Ty's picks for Friday, September 22

Lot of interesting films opening in the Boston area today, but for my money the only one that feels like a movie -- the bubbles over with flaky cinematic life -- is Michel Gondry's "The Science of Sleep." As others have noted, it's like a Charlie Kaufman movie without Charlie Kaufman. (The cracked-genius screenwriter and Gondry have collaborated twice before, on "Human Nature" and "Eternal Sunshine of the Spotless Mind"; Gondry does his own script this time out.) Gael Garcia Bernal is downright adorable as a Parisian man-child who has trouble distinguishing between dreams and wakey-wakey, and Gondry brings the character's playful visions to incredible, literal fruition. It's like spending a few hours rifling through an artist's messy closet -- you never know what you're going to pull out of the debris next. True, "Science" sorta falls apart at the end -- dreams have a way of doing that -- but you don't mind terribly, so sweet and so funny is the journey up to then.
"All the King's Men"? A big disappointment -- flat, overacted, purposeless. I don't need to beat on Sean Penn any more than I did in my review (and everyone else is doing in theirs), so how about a word for James Horner's dreadful score, a strident, over-obvious piece of hackwork that telegraphs every emotion so you don't get a chance to feel it for yourself? Please, someone stop Horner before he scores again.

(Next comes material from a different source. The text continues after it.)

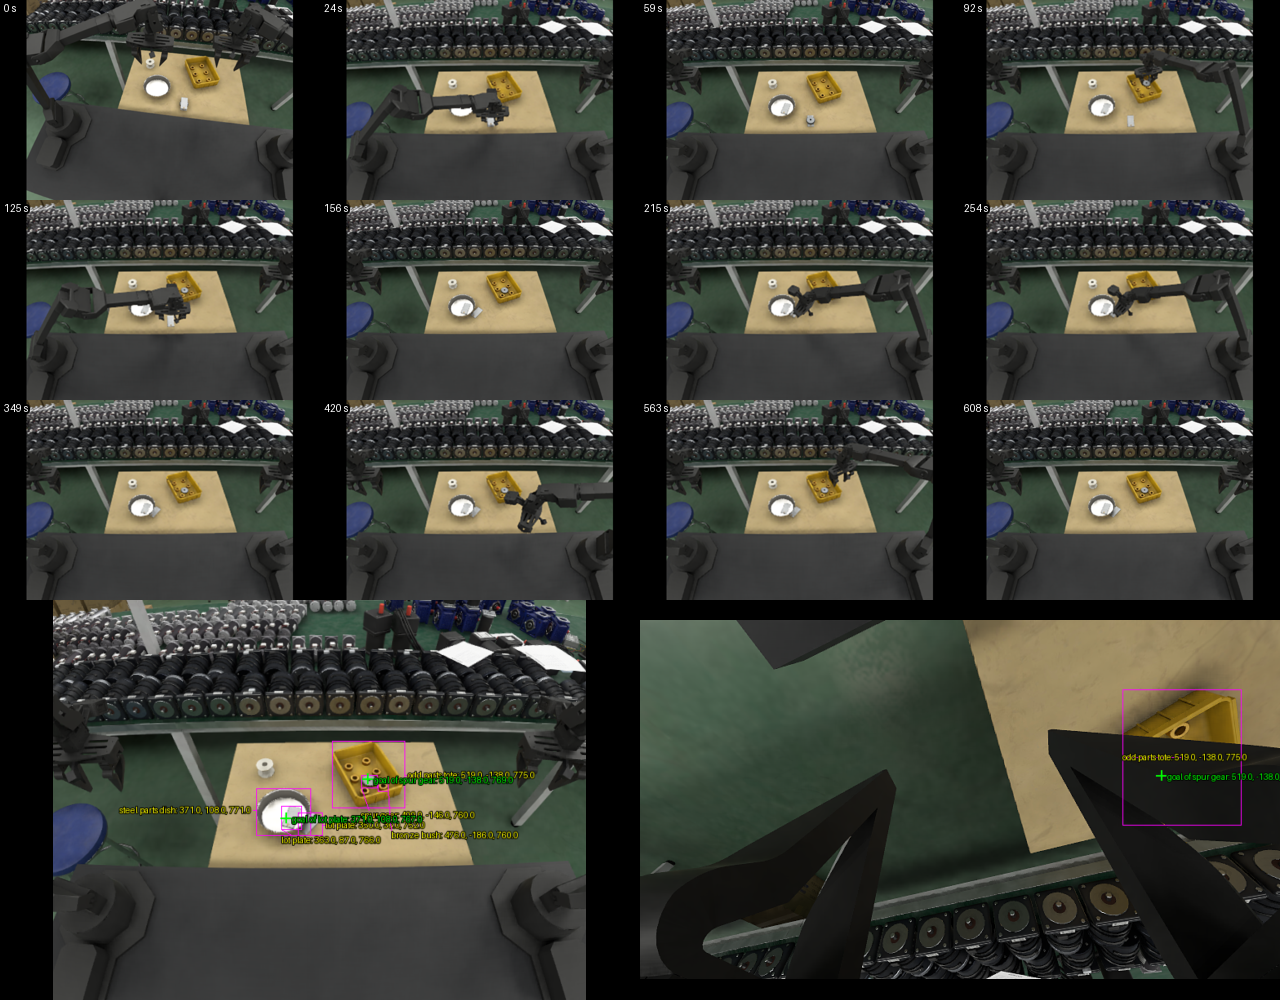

If you like war movies and you don't mind a whole lot of cliches, "Flyboys" might be worth your time. It's the first WWI dogfight movie in a few decades, and while there may be an honest reason for that, it's nice to see the loop-de-loops and double Immelmans back on the big screen. Points lost, though, for Jennifer Decker as the least believably French Frenchwoman in recent movies.
There's a new Jet Li movie in town, his last in the martial arts genre (he says). For elegant bone-crushing ballet, it's the goods. And Wesley loves "Jackass: Number Two," which frees up you and me from having to. You do know it'll be the big moneymaker of the weekend, don't you? Oh, stop with the "decline of American civilization" bellyaching -- some people just like to see men doing grievous harm to their body parts, and if they want to pay good money for it, that's their business.
Also, two of the best and most unrelenting art-house movies of the summer pop up at the Brattle on Sunday: "The Proposition" and "Lady Vengeance." Both well worth seeing on a big screen, but don't eat a big meal beforehand.